Мы сели и съели свой ленч и даже Денни повеселел. Мы поиграли в пословицы, в Двадцать Вопросов и в «Отдаю сына в учение», а потом Дикки сказал, что пора ставить паруса, если мы рассчитываем нынче причалить в Кентербери. Конечно, у паломников парусов не бывает, но Дикки всегда так.
И мы пошли дальше. Пожалуй, мы вполне могли добраться до Кентербери, но Денни становился все бледнее, и вскоре Освальд уже безошибочно различал своим многоопытным взором, что Дантист хромает.
«Башмаки жмут, Дантист?» — сказал он ему ласково, но бодро, чтоб не раскисал.
«Ничего — все в порядке», — пропыхтел он.
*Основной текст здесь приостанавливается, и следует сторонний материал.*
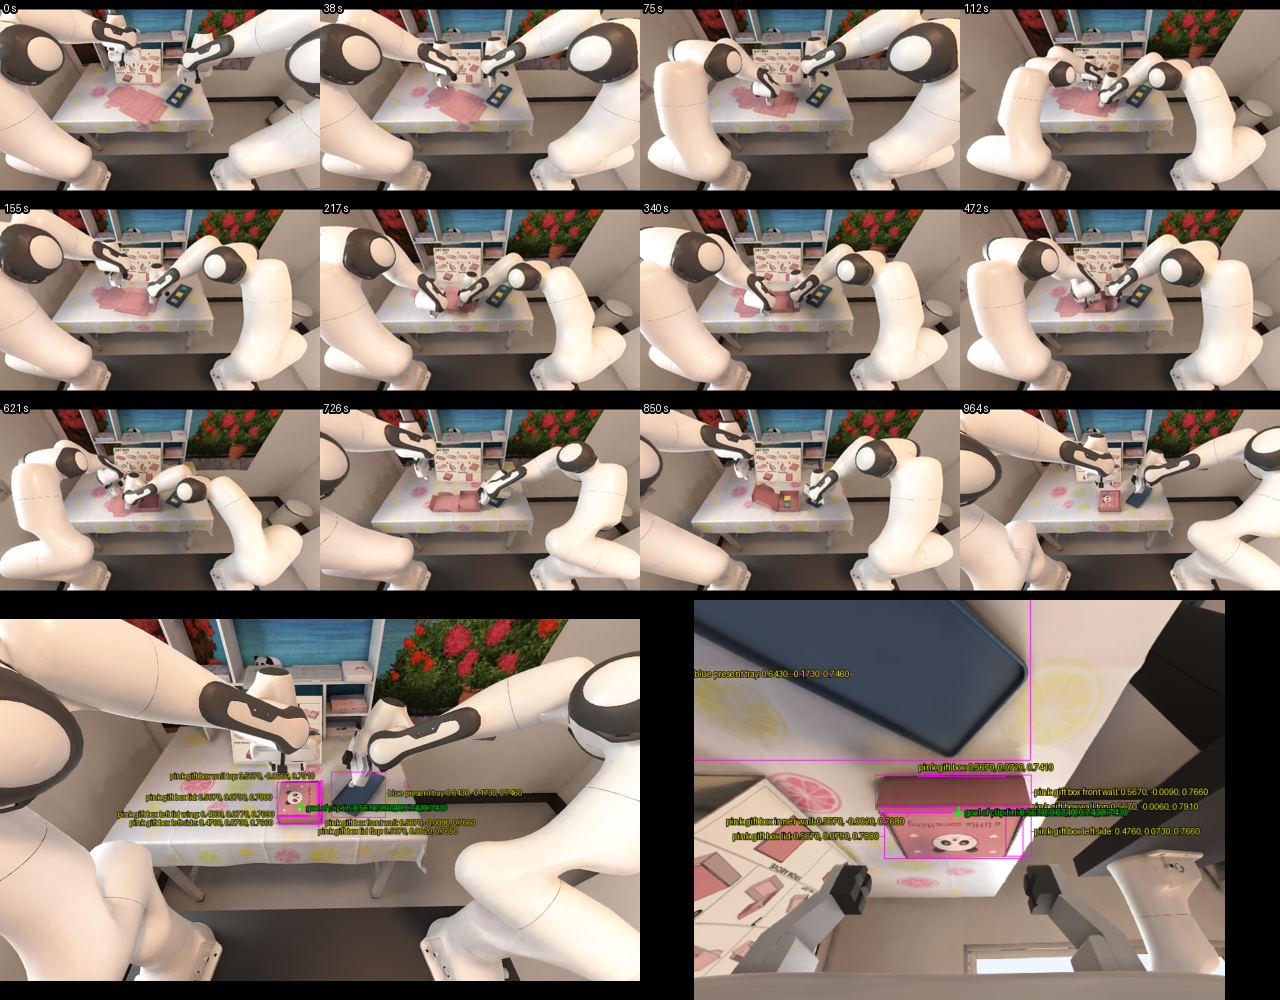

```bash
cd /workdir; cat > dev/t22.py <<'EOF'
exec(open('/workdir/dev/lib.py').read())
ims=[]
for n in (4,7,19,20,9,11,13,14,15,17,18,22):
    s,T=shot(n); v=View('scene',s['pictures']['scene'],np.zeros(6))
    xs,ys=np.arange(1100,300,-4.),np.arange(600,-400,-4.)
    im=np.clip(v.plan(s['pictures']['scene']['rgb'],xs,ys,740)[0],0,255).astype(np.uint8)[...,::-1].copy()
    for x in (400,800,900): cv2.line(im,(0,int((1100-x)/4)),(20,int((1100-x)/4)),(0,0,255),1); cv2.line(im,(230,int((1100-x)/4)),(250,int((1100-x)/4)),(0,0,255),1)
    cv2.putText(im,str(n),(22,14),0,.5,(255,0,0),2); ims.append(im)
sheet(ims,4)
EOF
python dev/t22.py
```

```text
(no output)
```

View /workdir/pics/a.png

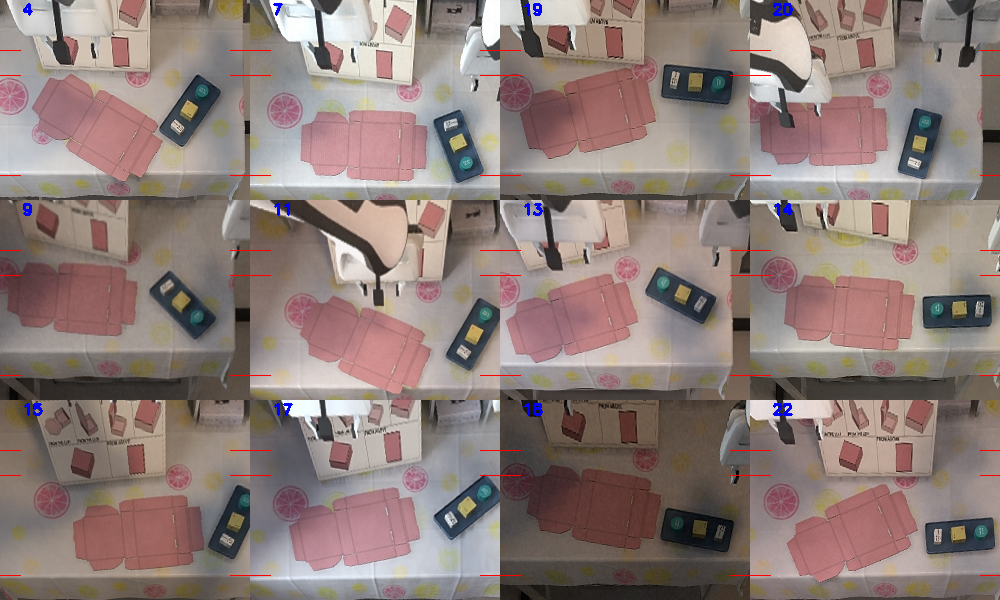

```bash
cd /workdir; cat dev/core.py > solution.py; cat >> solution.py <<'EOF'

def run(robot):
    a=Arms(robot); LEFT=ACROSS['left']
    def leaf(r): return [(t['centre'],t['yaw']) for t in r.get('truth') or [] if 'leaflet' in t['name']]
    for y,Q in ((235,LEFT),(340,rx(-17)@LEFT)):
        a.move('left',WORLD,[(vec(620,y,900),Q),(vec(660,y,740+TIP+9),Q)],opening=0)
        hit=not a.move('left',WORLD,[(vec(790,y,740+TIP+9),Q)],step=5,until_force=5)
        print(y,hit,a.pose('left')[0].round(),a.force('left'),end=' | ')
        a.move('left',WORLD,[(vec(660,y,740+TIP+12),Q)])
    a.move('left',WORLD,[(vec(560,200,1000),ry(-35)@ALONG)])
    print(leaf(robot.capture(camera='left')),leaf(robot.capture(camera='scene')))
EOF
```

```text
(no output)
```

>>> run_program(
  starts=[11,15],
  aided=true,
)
Мы пошли дальше, немного притомившись, потому что солнце пекло вовсю и тучи уже не закрывали его. Мы пели «Британский гренадер» и «Тело Джона Брауна» — под него идти намного легче. Мы как раз запели «Топ, топ, топ, вот идут ребята», но тут Денни встал как вкопанный. Он поджал одну ногу, потом опустил ее и поджал другую, и вдруг прижал обе руки к глазам, весь сморщился и опустился на землю.
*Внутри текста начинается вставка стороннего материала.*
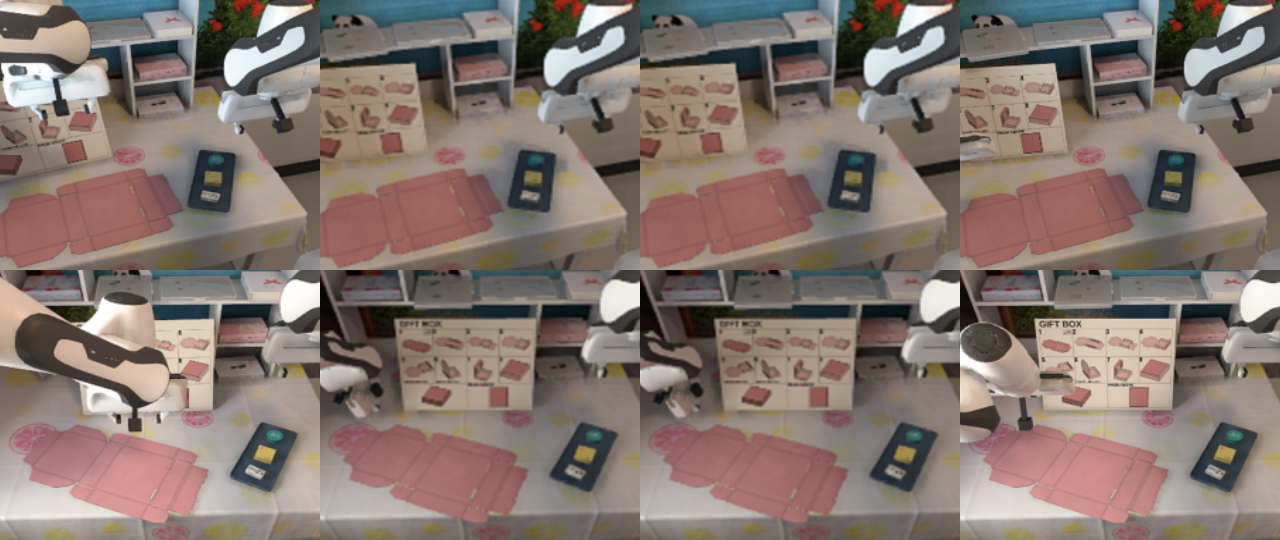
Он опустил руки и мы увидели, что он ревет. Сэр Освальд не станет приводить здесь свое мнение о людях, способных плакать по любому поводу.
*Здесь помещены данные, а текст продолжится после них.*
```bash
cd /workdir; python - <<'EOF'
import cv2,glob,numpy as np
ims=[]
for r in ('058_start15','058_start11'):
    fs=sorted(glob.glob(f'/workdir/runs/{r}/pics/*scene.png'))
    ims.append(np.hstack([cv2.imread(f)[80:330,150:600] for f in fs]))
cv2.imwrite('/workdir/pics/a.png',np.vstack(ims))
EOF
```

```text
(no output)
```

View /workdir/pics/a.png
«В ЧЕМ ДЕЛО?!» — заорали мы, а Дора и Дэйзи подскочили к нему и принялись гладить его и похлопывать, только бы бедняжка Денни рассказал им, что с ним случилось. Он сказал, все в порядке и пусть все идут дальше, а его заберут на обратной дороге.
Освальд подумал, что у Денни мог разболеться живот, и он не хочет признаваться в этом перед всеми, поэтому велел всем идти дальше, а сам остался с ним и сказал:
«Хватит валять дурака, Денни. Живот болит, что ли?»
Денни перестал плакать и сказал: «Нет!», — да так громко, как будто это я был в чем-нибудь виноват.
«Ладно», — сказал ему Освальд, — «ты сам знаешь, что портишь нам всю игру. Выкладывай, в чем дело?!»
«А ты никому не скажешь?»
«Конечно, если ты против», — мягко сказал ему Освальд.
«Это мои башмаки».
«Снимай их».
«Смеяться не будешь?»
«Нет!» — заорал Освальд еще громче, чем раньше орал Дантист, и все оглянулись посмотреть, что происходит, но Освальд подал им знак, чтобы они продолжали идти, а сам, нагнувшись, начал смиренно и бережно развязывать сандалии на ногах своего изнуренного спутника. Денни и не подумал мне помочь, а только ревел.
Освальд снял правый башмак — и страшная тайна открылась ему…
«Ну, знаешь ли!» — в справедливом негодовании воскликнул Освальд.
Денни зарыдал — потом он говорил, что не рыдал, а просто плакал, но если Освальд уже и в реве ничего не понимает, я лучше не буду писать эту книжку.
Когда Освальд снял с Денни ботинок, он бросил его на землю и слегка наподдал ногой. Из ботинка высыпались и покатились по земле горошины — целая куча.